Abstract

Abstract Background EDITH is a frailty response service providing medical and occupational therapy input to older adults living within the catchment area of a level 4 acute hospital. EDITH aims to reduce avoidable Emergency Department (ED) attendances and utilise alternative care pathways. Falls are common among older people and are often associated with poorer outcomes. Traditionally, older patients who have had a fall and contact emergency services for assistance are transferred to the ED and this can be associated with elevated risks. Additionally, older patients who have had a fall and are discharged on scene by the emergency services are at greater risk of recurring falls in the absence of immediate onward referral to community falls prevention services (Nowak and Hubbard 2009). Methods Paper count method data collection was completed. Inclusion criteria included referrals from the National Ambulance Service within the last 6 months.

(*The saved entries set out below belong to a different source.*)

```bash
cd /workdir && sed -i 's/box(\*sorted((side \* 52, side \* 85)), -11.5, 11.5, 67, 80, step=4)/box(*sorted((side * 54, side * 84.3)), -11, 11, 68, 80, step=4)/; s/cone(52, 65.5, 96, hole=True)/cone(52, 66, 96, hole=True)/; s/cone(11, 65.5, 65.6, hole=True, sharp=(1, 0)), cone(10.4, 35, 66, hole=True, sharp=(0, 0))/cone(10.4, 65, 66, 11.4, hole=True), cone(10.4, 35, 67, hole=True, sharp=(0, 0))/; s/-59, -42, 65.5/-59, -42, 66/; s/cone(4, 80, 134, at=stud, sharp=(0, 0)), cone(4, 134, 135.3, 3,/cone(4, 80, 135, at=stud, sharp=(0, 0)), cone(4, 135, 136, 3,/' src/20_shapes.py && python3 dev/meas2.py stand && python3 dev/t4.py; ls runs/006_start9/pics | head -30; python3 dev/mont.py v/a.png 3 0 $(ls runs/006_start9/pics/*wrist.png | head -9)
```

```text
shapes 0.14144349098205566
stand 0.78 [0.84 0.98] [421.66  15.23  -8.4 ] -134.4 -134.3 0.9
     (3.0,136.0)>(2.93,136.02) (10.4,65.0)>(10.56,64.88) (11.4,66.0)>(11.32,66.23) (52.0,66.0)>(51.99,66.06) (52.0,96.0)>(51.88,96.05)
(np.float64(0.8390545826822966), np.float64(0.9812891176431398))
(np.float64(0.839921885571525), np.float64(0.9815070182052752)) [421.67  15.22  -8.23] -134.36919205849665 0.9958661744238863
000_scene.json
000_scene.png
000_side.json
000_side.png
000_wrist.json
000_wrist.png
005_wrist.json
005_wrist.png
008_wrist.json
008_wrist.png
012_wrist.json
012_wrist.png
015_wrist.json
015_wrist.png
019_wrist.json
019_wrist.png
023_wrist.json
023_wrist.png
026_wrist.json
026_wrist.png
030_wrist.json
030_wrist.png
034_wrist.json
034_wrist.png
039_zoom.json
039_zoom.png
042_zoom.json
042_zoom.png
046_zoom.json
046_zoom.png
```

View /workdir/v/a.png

Results 75 patients met the inclusion criteria; 34 males, 41 females with an average age of 82. 11 patients were conveyed to hospital, giving a conveyance rate of 14.6%, the average conveyance rate for the EDITH service is 7.2%. 3 patients were conveyed to ED, while 8 patients were conveyed to the Medical Assessment Unit (MAU) in the local level 3 hospital. This resulted in 72% of patients that required hospital conveyance being streamed to the MAU; traditionally 100% of these patients would have presented to ED. Overall, 85.4% of patients seen remained at home. Conclusion EDITH are providing targeted medical and occupational therapy assessment(s) for older adults in their homes with successful outcomes. Implementation of alternative care pathways, reduction in avoidable ED attendances and prolonged independence in the home for this patient profile are some of the favourable findings. Reference 1. Nowak A, Hubbard RE. (2009) Falls and frailty: lessons from complex systems. Journal of the Royal Society of Medicine. 102(3):98–102.